Kathleen Alcalá

The Clueless Eater

Feeding the Dragon

January 14, 2012

A writer's life.

January 2012

2012 is the year of the dragon, and an apt symbol for something I just experienced.

After a few days of holiday festivities, I turned back to “Notes from a Food Oasis.” When I opened the file, it hissed at me. I tried to read my work over the last two years, and it growled. I tried to recall the organization of the book and it reached out a claw and scratched me across the cheek. Ouch!

What was this all about? Works in progress don’t like to be neglected. They expect to be praised and petted, fed a little writer’s blood every day. As the sports writer Red Smith said, “Writing is easy – just sit down and open a vein.”

Nevertheless, I thought I was friends with my dragon. I thought we had an understanding: It would resist my efforts to a certain extent, then release a tiny bit of control to me – a paragraph, a chapter titled, a topic finding its proper place among the other topics.

In return, I would pet it and praise it some more, feed it a little more blood. I might even publicly admit to having a relationship with a book in progress, a book about food on Bainbridge Island.

But my dragon felt betrayed. I had neglected it for eight to ten days to wrap gifts, attend parties, and enjoy our son home from California. I had exchanged phone calls with my sisters, and even baked a cake and a pumpkin pie!

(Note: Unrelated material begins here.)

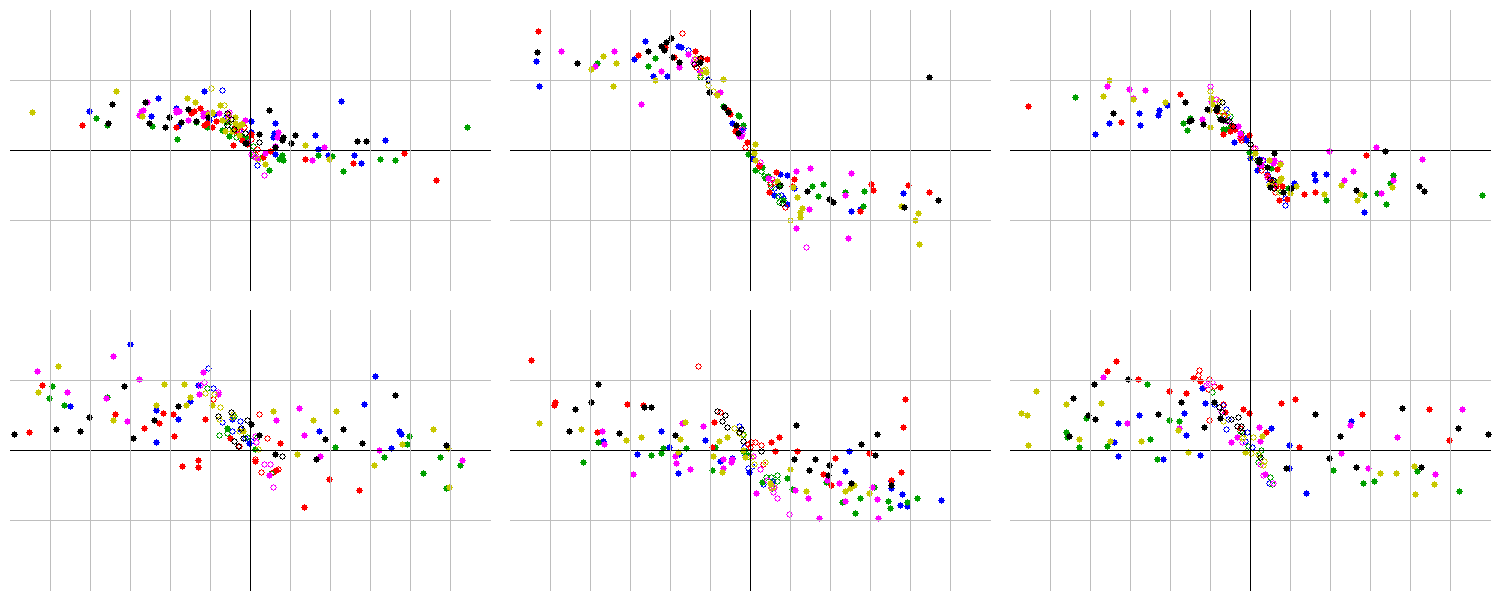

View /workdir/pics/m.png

Writing cannot be neglected, or it quickly reverts to the wild. I know a writer who works every day of the year except Christmas and his birthday. Surely and steadily, he has written about thirty books.

You can’t let your writing languish, although at this stage, my book is substantial enough that it shouldn’t go feral that quickly. You would think. But I learned, ignore your writing project and it might just slash you across the cheek.

I hear growling. Back to work.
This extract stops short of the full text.